А первая белая стрела еще проходит спирали воздуха, остро чувствуя кровь ледяным наконечником. На миг я с ней – высоко-высоко над этой ноздреватой землей у моря и его бесконечно бьющихся волн внизу. Над жалкими деревнями и жестокими племенами, склоняясь к заповедному и темному лесу, таящему свой смысл.

Назад, туда, где я стою на тропе, оцепенелый, меня зовет боль. Внутренняя сторона руки обнажена, где по ней хлестнула тетива, сняв слой кожи с легкостью бритвы, с равнодушной волей. Стронувшись, я беру котомку и колчан, приноравливаю широкий шаг к луку на плече и отправляюсь вдаль, в глушь.

Этот край обезлюдел. Слишком много усилий необходимо, чтобы пересохшие поля родили упрямые томаты и пыльные карликовые дыни; это страна стариков, возделывающих свои клочки земли из привычной решительности – тикают в житейском ритуале последние дни часов, почти размотались со скрипящих колес гирьки. Нет молодежи, чтобы переставить часы, некому каждый день взводить колодец и орошать хищную землю. Молодежь ушла в города и к рабскому труду за границу. Они – под землей, добывают ископаемые, чтобы согреть других. Они – в ядовитых лачугах, плетут химический рак. Они – автоматоны в оковах промышленности, коей без нужды характер, язык или семья. Они бесконечно пересчитывают скопленные средства для побега. Одни вернутся на поля, чтобы помочь старым и немощным поднять мятое ведро и заступ; иные тщатся вернуться князьями, скупая новые дорогие и безликие дома в плачевных селах предков. Таких постигнет крах, против них обратятся их дети и земля, усугубят содрогающуюся усталость. Протоптанные следы их потуг стираются под моими ногами, когда я иду по немногим населенным остаткам страны.

Уйдет три дня, чтобы миновать эти места, еще три-четыре – чтобы перевалить за низкие горы и оказаться на краю дебрей. Мы прожили здесь одиннадцать лет, исцеляя увечья и переломы нашего прошлого, прижигая рваные раны воспоминаний солнцем и пылью.

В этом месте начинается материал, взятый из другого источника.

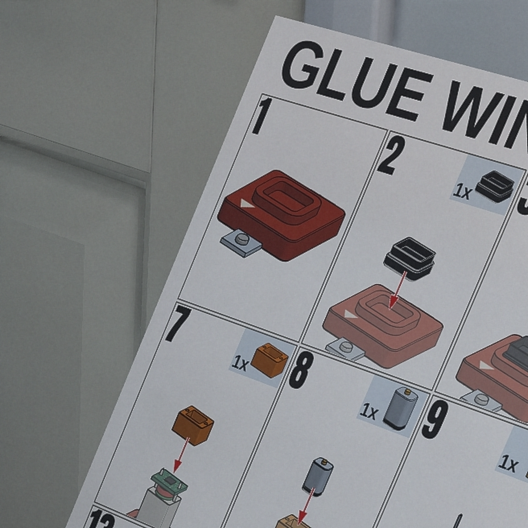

Этот разоренный полуостров был щедр, и отчасти меня подмывает спланировать возвращение, хоть я знаю, что тому не бывать.

Жар дня напитался весом, свет стал угрюм и чреват переменой. Тучи уплотнились и сгустились от внутренней тьмы; так рождалась вода – тяжелая и нестабильная.

Туземцы края зовут это дуновение болезненного ветра «бурасио»; ветра, который не дует, а сосет – его жаркое обратное дыхание выражается в движении, но не облегчении. Он играет с ожиданием, оживляя духоту, дразня засушливую землю запахом дождя, пока подземные водоемы, пещеры и каверны тянутся пустотой к небесам.

Потому мы здесь поселились. Эсте говорила, что уединение – лишь часть лечения, по-настоящему тело и дух могут оправиться и развиться только над ульем из пустот. В таких местах слышны небеса и море. Их обширность и движения отдаются под туго натянутой землей, взбалтывают и прибивают тьму в пещерах к тишине, к невидимым минеральным стенам. Она говорила о единстве подземных голосов – от скромнейшего колодца до просторнейшей пещеры-собора, – о том, что они подобны трубам разного размера в могучем органе. Органе, замысленном сотрясаться в фугах и фанфарах слуха, а не игры; где какофонии тишины служит контрапунктом одна лишь назойливая капель.

Эсте ведала, что все это влияло на крошечные физические и огромные мысленные и духовные пространства в людях. Я шагаю по поверхности смысла этих пустот и все думаю о том, как ее рассказ о чудесах падал на мои ошарашенные уши. Я думаю о ее голосе – таком близком, таком ясном, – и в шоке смотрю на истину ее костей и плоти в потеющей ладони.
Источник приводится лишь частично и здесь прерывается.